To apply the Chain Rule, set $u$ as $x y + 1$ .

$\frac{d}{d u} [u^{3}] \frac{d}{d x} [x y + 1]$

Step 2.1.2

Differentiate using the Power Rule which states that $\frac{d}{d u} [u^{n}]$ is $n u^{n - 1}$ where $n = 3$ .

$3 u^{2} \frac{d}{d x} [x y + 1]$

Step 2.1.3

Replace all occurrences of $u$ with $x y + 1$ .

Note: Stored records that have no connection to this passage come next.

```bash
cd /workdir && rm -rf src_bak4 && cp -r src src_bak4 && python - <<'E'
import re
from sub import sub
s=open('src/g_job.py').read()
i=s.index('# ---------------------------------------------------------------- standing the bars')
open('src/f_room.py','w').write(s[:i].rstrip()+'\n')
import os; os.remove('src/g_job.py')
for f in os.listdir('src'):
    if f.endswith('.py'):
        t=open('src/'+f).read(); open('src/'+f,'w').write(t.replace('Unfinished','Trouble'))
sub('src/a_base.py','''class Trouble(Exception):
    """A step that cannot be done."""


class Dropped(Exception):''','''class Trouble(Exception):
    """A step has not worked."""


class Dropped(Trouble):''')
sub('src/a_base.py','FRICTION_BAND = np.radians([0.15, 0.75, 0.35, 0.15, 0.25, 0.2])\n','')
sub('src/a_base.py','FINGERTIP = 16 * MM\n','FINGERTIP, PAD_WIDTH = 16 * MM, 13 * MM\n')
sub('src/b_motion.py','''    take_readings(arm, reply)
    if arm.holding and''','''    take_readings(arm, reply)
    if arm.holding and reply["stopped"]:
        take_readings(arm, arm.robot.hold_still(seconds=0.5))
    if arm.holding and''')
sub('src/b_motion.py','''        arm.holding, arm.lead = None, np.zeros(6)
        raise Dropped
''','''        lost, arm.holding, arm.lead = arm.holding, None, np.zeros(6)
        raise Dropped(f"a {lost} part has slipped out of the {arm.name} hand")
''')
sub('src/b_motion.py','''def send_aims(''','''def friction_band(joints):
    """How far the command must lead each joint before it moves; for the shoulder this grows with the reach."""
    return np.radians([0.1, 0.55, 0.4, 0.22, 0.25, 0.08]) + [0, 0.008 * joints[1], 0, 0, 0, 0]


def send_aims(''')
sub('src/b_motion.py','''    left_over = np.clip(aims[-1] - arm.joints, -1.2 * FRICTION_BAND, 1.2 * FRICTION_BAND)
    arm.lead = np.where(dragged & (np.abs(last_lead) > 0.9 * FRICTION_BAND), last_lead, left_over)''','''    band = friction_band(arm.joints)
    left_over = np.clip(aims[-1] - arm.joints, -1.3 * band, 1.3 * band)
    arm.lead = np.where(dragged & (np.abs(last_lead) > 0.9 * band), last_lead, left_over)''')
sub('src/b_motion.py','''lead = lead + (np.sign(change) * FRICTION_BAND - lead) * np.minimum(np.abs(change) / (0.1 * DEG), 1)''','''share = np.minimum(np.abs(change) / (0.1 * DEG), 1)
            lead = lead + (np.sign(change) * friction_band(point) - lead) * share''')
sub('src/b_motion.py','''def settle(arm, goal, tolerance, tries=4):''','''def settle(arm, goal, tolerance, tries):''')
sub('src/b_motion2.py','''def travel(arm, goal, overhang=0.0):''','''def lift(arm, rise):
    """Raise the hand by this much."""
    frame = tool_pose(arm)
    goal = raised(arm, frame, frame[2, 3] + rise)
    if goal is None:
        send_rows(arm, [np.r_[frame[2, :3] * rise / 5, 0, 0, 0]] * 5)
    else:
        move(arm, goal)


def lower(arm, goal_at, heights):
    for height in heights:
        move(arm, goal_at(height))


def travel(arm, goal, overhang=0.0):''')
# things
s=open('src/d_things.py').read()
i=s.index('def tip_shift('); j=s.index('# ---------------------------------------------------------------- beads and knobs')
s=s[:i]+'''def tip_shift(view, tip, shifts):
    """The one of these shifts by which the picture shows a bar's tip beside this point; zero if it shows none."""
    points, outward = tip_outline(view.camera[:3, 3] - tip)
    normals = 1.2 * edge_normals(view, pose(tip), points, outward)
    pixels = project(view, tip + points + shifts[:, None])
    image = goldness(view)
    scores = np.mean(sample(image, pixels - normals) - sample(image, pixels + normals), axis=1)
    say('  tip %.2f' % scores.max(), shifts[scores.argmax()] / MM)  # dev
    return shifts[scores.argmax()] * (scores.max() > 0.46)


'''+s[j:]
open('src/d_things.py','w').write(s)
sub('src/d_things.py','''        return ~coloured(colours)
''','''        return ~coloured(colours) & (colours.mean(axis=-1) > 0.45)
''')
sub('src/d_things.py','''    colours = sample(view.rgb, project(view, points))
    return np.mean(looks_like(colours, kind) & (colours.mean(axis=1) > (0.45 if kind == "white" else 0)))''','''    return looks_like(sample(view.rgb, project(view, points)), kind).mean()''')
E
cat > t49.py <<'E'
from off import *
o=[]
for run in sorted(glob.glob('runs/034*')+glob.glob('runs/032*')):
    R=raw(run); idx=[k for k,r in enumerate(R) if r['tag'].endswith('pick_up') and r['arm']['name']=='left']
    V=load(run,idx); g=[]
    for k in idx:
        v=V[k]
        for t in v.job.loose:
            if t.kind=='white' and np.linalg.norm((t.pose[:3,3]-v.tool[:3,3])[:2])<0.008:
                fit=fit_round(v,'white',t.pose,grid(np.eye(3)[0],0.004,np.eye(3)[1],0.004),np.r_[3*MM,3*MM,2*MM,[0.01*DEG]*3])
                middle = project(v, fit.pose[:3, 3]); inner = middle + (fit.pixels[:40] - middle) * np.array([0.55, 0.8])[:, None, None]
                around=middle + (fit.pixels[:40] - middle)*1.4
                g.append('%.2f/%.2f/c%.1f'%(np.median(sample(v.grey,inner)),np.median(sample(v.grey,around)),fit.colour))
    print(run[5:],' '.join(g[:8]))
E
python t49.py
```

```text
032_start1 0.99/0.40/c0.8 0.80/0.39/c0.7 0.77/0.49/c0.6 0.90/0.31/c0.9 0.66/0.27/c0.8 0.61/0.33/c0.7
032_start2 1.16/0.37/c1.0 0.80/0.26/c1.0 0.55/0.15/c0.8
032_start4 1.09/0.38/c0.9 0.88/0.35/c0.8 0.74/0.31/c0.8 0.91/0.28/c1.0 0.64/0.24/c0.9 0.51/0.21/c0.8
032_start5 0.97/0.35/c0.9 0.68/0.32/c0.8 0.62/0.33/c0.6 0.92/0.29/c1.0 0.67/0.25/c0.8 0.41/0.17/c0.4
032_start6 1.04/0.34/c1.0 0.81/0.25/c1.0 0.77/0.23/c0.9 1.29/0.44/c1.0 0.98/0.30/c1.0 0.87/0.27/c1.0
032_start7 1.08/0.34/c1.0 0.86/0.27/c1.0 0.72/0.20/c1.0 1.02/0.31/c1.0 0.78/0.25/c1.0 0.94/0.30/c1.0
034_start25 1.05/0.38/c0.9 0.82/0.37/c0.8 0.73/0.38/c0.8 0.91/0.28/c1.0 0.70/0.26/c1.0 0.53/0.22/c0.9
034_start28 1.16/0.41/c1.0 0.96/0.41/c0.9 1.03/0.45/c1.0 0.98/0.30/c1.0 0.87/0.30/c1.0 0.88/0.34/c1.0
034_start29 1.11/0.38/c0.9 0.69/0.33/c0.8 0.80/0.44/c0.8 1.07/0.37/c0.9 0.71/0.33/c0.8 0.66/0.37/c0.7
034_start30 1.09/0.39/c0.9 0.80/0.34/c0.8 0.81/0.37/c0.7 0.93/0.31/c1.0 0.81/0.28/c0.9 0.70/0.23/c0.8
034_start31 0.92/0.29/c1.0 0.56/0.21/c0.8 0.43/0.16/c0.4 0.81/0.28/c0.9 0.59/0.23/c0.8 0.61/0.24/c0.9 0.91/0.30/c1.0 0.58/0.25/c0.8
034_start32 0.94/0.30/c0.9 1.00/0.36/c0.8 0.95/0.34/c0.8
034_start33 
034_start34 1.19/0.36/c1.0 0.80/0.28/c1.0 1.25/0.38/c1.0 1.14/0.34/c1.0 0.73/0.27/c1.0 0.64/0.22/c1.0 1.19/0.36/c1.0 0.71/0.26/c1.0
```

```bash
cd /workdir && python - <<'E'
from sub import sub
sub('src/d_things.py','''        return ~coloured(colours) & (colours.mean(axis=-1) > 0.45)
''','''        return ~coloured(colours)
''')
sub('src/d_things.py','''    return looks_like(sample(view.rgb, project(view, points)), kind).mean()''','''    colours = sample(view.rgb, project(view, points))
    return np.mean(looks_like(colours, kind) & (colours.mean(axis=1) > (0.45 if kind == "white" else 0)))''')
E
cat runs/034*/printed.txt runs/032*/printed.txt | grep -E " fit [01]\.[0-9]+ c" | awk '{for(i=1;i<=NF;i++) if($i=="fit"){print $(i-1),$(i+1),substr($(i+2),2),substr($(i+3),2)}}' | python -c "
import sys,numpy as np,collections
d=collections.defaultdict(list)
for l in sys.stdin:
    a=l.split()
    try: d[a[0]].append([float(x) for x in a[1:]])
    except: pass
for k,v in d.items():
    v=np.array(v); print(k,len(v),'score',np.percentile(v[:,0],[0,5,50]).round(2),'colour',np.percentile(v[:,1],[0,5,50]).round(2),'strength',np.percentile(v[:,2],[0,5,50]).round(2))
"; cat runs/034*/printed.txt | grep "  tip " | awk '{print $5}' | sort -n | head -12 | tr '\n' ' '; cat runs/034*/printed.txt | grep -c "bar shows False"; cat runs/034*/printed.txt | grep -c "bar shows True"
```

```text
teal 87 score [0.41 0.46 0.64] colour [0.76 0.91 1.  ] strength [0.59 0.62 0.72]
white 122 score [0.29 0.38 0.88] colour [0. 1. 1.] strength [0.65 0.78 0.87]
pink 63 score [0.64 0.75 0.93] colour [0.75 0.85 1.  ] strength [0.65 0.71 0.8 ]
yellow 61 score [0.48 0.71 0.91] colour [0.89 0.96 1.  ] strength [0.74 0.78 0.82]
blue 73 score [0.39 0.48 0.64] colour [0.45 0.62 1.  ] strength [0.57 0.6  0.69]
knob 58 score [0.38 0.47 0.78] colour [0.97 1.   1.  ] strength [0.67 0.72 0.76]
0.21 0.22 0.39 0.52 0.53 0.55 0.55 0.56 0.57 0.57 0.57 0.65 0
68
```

$3 {(x y + 1)}^{2} \frac{d}{d x} [x y + 1]$

Step 2.2

By the Sum Rule, the derivative of $x y + 1$ with respect to $x$ is $\frac{d}{d x} [x y] + \frac{d}{d x} [1]$ .

$3 {(x y + 1)}^{2} (\frac{d}{d x} [x y] + \frac{d}{d x} [1])$

Step 2.3

Differentiate using the Product Rule which states that $\frac{d}{d x} [f (x) g (x)]$ is $f (x) \frac{d}{d x} [g (x)] + g (x) \frac{d}{d x} [f (x)]$ where $f (x) = x$ and $g (x) = y$ .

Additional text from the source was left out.